Joint Commission Releases Safety Advisory on Understanding Needs of Diverse Populations


Joint Commission Releases Safety Advisory on Understanding Needs of Diverse Populations

The COVID-19 pandemic has shed a light on the many gaps in healthcare that diverse populations have experienced for decades, according to a July 14 release from The Joint Commission of Oakbrook Terrace, Illinois. Integral parts of communities, hospitals and ASCs need to understand the diverse populations they serve, including minority groups and vulnerable populations.

The Joint Commission’s new Quick Safety advisory, “Understanding the Needs of Diverse Populations in Your Community,” provides four strategies and actions to help hospitals and medical centers support their communities.
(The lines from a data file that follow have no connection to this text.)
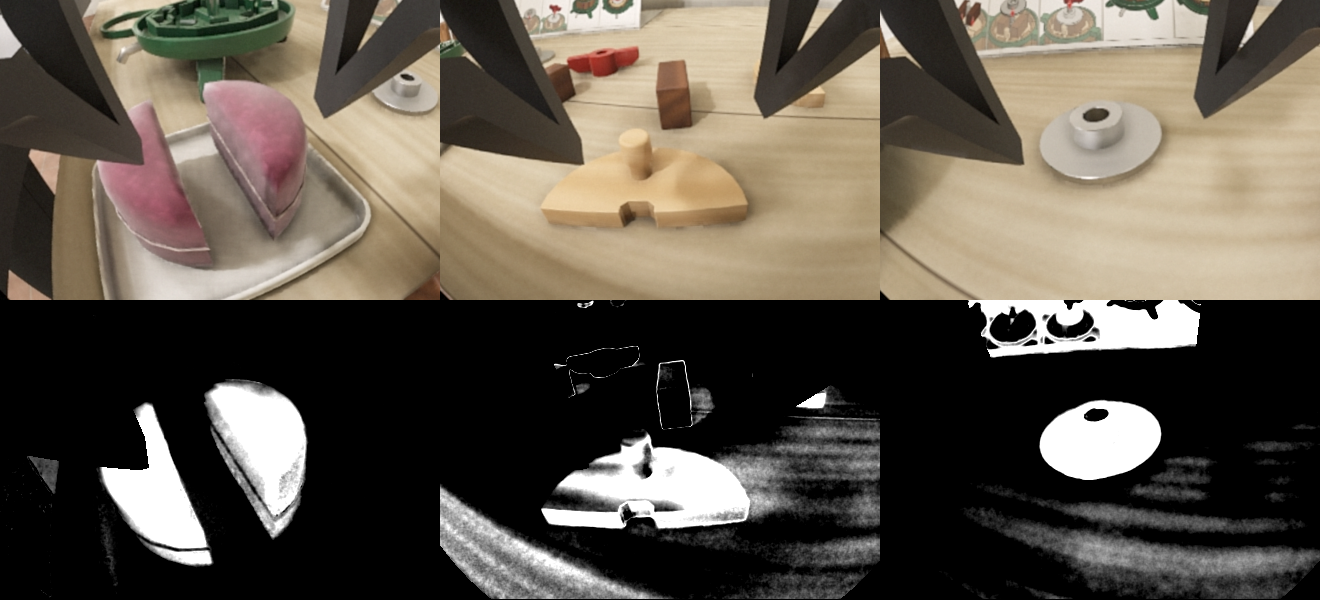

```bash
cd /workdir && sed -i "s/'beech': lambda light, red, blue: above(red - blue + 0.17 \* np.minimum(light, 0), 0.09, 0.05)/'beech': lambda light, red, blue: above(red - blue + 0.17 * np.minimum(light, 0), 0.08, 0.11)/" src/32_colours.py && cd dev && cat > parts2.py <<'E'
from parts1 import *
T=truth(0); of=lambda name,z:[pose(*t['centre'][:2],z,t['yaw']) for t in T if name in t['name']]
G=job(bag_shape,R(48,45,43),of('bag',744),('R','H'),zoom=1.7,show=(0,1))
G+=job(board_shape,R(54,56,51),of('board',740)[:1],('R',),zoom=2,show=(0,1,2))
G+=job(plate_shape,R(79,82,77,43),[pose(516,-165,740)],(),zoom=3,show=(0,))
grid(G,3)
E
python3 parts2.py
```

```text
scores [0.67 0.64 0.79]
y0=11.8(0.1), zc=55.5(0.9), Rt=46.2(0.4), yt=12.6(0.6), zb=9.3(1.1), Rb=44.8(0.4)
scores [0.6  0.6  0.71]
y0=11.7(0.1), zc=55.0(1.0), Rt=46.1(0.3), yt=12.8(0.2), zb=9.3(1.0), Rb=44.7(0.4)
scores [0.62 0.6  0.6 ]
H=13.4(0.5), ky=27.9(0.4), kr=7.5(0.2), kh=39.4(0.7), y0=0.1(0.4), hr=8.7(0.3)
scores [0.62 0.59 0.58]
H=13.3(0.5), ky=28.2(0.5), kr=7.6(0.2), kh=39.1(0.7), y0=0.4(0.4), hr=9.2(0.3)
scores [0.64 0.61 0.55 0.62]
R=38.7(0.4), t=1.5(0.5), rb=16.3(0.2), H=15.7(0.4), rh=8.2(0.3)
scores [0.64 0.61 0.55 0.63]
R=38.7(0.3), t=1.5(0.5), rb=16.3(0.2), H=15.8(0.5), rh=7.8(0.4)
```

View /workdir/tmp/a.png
  1. Leadership should make equity a strategic priority within its institution. This requires leaders to leverage policies and practices that embrace anti-racism both within and beyond hospital walls, nurture partnerships and professional pipelines within communities, and intentionally act to address adverse social determinants of health.
  2. Use a social intervention framework, such as the Centers for Medicare & Medicaid Services’ (CMS) Accountable Health Communities (AHC) model, to help identify needs of patient populations. The AHC model was designed to address health-related social needs of CMS beneficiaries. It focuses on screening in five domains: housing instability, difficulty paying utility bills, food insecurity, transportation and interpersonal violence.
  3. Create a strategic plan for community outreach. The plan should begin with an understanding of an organization’s culture, mission, vision and values, as well as an understanding of the patient populations that the organization serves.
  4. Support the local workforce. Organizations should make an effort to fill entry-level positions with persons from their communities and provide advancement and professional development opportunities.

“Disparities in healthcare are a major patient safety and quality concern that have been exacerbated by the pandemic as racial and ethnic minority groups have had an increased risk of getting sick and dying from COVID-19,” said Ana Pujols McKee, MD, executive vice president, chief medical officer, and chief diversity, equity and inclusion officer of The Joint Commission, in the release. “Just as we give urgent attention to healthcare-acquired conditions, we need to do the same with healthcare disparities.”

The Joint Commission and Kaiser Permanente encourage healthcare organizations that have achieved a measurable, sustained reduction in one or more healthcare disparities to apply for the Bernard J. Tyson National Award for Excellence in Pursuit of Healthcare Equity. There is no cost to apply, and applications must be submitted by August 6.